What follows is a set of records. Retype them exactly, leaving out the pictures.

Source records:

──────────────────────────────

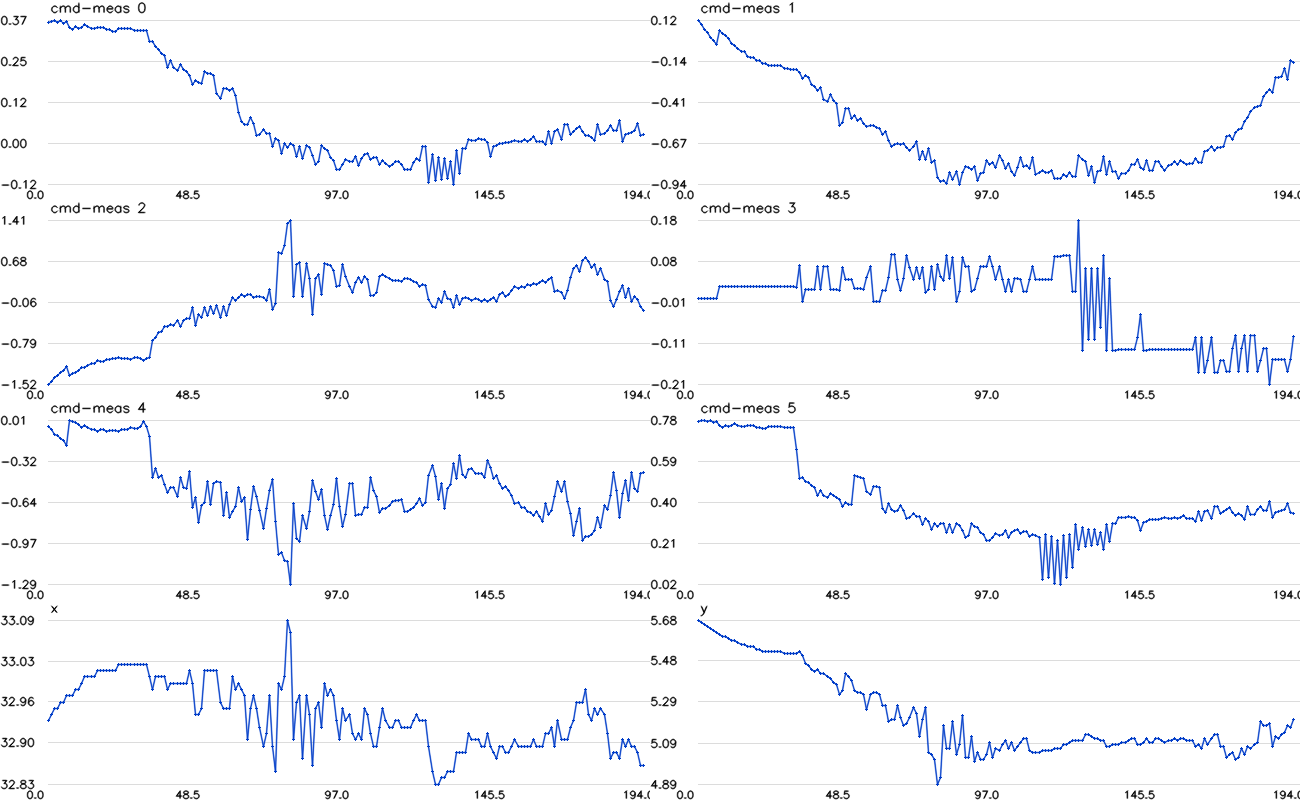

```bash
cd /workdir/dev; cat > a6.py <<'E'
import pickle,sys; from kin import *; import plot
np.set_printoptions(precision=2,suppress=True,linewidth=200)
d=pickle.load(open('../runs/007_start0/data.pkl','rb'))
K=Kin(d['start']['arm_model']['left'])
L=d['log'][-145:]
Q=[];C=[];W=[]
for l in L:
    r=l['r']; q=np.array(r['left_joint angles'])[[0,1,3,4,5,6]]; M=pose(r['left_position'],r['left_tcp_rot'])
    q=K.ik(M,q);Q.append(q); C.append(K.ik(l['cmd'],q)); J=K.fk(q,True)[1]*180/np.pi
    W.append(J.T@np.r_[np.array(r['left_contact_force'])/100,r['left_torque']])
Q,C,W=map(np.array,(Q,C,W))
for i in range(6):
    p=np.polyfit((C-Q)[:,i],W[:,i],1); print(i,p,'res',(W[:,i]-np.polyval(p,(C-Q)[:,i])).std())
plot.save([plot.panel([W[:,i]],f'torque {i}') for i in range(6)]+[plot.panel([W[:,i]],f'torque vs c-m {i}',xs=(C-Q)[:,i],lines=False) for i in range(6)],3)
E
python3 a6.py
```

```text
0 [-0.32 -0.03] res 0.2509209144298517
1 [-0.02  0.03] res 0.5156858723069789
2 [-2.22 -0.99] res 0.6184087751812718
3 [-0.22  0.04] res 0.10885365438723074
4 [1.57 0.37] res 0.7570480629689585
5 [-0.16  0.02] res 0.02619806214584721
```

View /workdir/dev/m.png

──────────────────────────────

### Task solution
```bash
cd /workdir/dev; cat > a6.py <<'E'
import pickle,sys; from kin import *; import plot
np.set_printoptions(precision=2,suppress=True,linewidth=200)
d=pickle.load(open('../runs/007_start0/data.pkl','rb'))
K=Kin(d['start']['arm_model']['left'])
L=d['log'][-145:]
Q=[];C=[];W=[]
for l in L:
    r=l['r']; q=np.array(r['left_joint angles'])[[0,1,3,4,5,6]]; M=pose(r['left_position'],r['left_tcp_rot'])
    q=K.ik(M,q);Q.append(q); C.append(K.ik(l['cmd'],q)); J=K.fk(q,True)[1]*180/np.pi
    W.append(J.T@np.r_[np.array(r['left_contact_force'])/100,r['left_torque']])
Q,C,W=map(np.array,(Q,C,W))
for i in range(6):
    p=np.polyfit((C-Q)[:,i],W[:,i],1); print(i,p,'res',(W[:,i]-np.polyval(p,(C-Q)[:,i])).std())
plot.save([plot.panel([W[:,i]],f'torque {i}') for i in range(6)]+[plot.panel([W[:,i]],f'torque vs c-m {i}',xs=(C-Q)[:,i],lines=False) for i in range(6)],3)
E
python3 a6.py
```

```text
0 [-0.32 -0.03] res 0.2509209144298517
1 [-0.02  0.03] res 0.5156858723069789
2 [-2.22 -0.99] res 0.6184087751812718
3 [-0.22  0.04] res 0.10885365438723074
4 [1.57 0.37] res 0.7570480629689585
5 [-0.16  0.02] res 0.02619806214584721
```

View /workdir/dev/m.png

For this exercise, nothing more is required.